When I first came to the Fort Bend Star almost two years ago, I could count on a weekly round of emails and phone calls from people asking us to stop throwing the paper in their yard. Since then, those calls and emails have nearly completely stopped. Now I’m getting numerous requests from people who want to know where they can find our paper. (Walgreens, libraries, and some supermarkets and convenience stores carry it.)
Believe me, readership is great. People are reading the paper and people still want their information in the paper, especially politicians. I know this because I get plenty of press releases from candidates who announce their bid for office. I also get plenty of requests to investigate issues and opponents of various politicians. They want us to do the heavy lifting for them and to give them ample coverage in our pages, but they’re not willing to put their money where their mouth is. They rarely – if ever – buy ads anymore.

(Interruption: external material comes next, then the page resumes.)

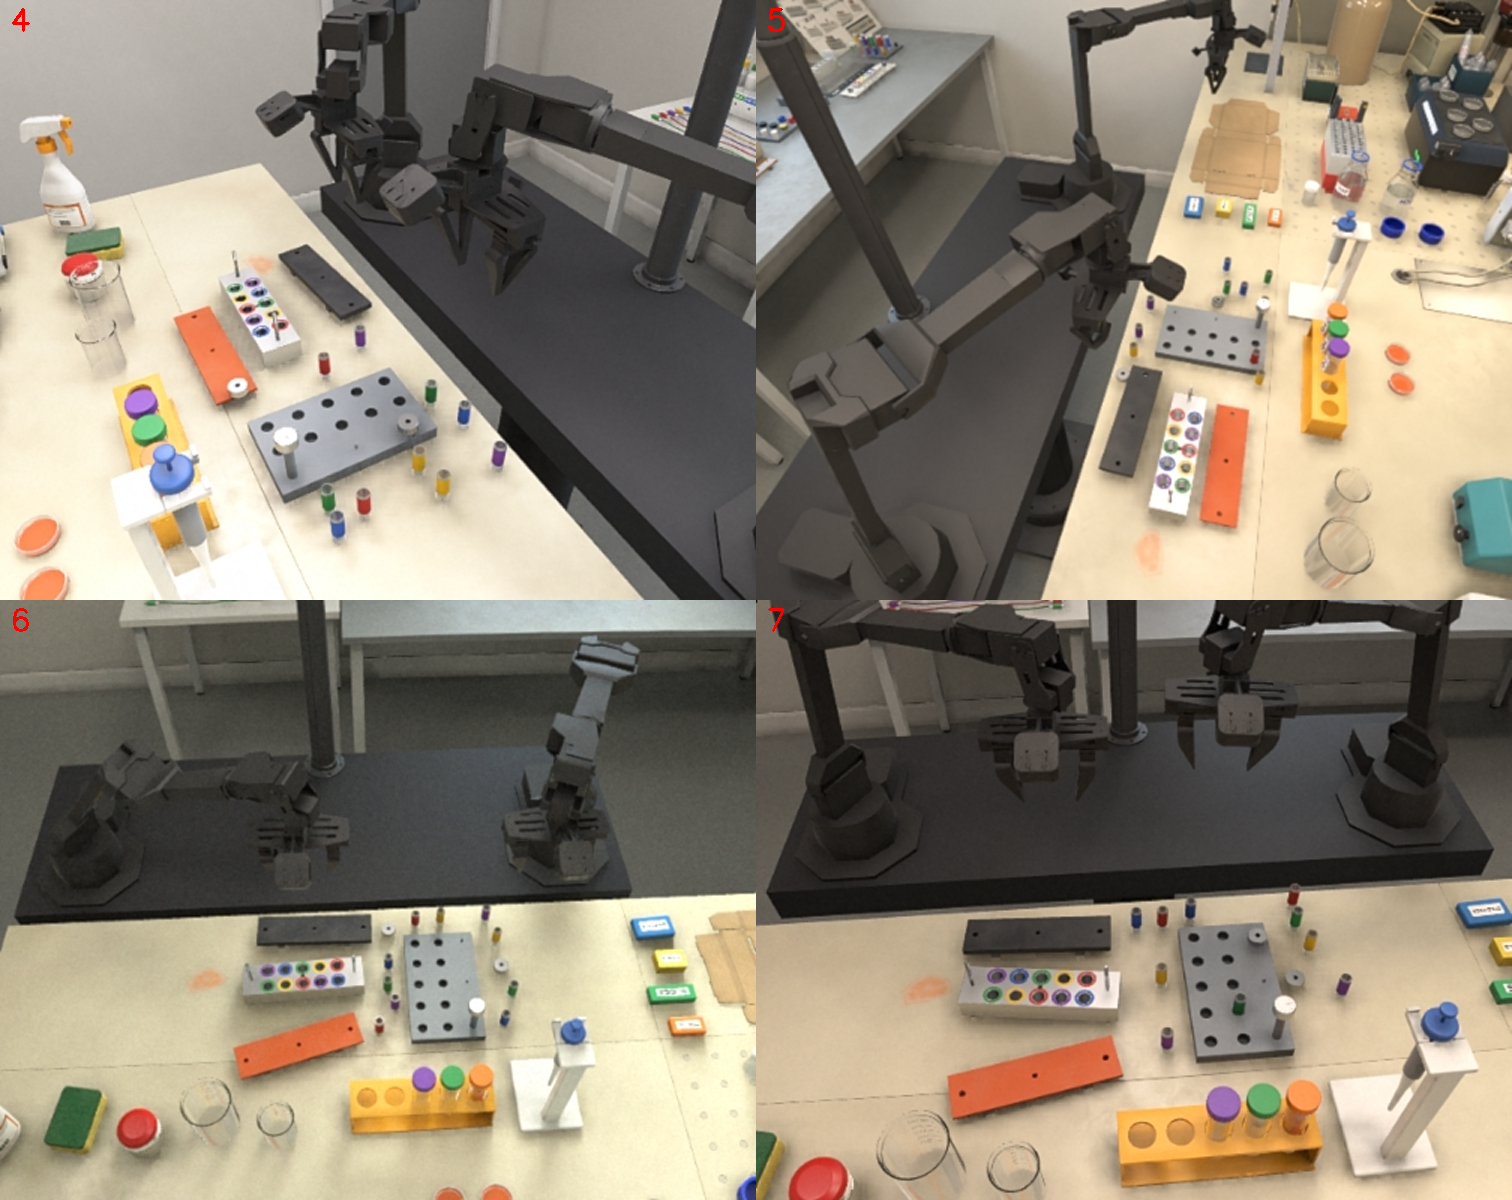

That is why I have made it a policy to stop running election news other than filings, pertinent voter information, and election results. I do that because it’s information our readers need to know.
As you may have noticed on the front page of this paper, I am deviating from my policy. I am running very brief candidate bios between now and the election. I’m doing this as an experiment, not for the benefit of the candidates, but for our readers.
In order for me to keep doing this, I need two things to happen. First, I need to hear from you that this is something of value that you appreciate. Secondly, and more importantly, we need the candidates to step up to the plate and advertise again. They need to stop paying out of town marketing firms, sign makers and billboard companies and start investing locally, especially with mom-and-pop organizations like ours who service the very communities they’re trying to represent.
Trust me, we would love to hire more staff, publish bigger papers and cover more local news, but that takes money. The candidates are good at taking your money, but where is the re-investment? We spend a lot of time and money to put them into the paper but it seems the only thing we get back from them are requests for more free publicity.
To put the shoe on the other foot, I like having nice roads to drive on, hot and cold running water, electricity, police and fire protection, etc., but I don’t want to pay taxes for it. Why should I if the cities and counties already provide it? That’s ridiculous, I know, but that’s kind of the way things work.
If we’re relevant enough to publish your news, we’re important enough for you to invest your advertising dollars. This applies not only to politicians, but to businesses as well. If you think people are going to buy your product because they see it online, just remember this – your customer is just a click away from Amazon.

We’re here for the sake and benefit of the people in Sugar Land, Missouri City, Stafford, Meadows Place and the rest of Fort Bend County. If reaching these fine folks is important to you, then we should be as well.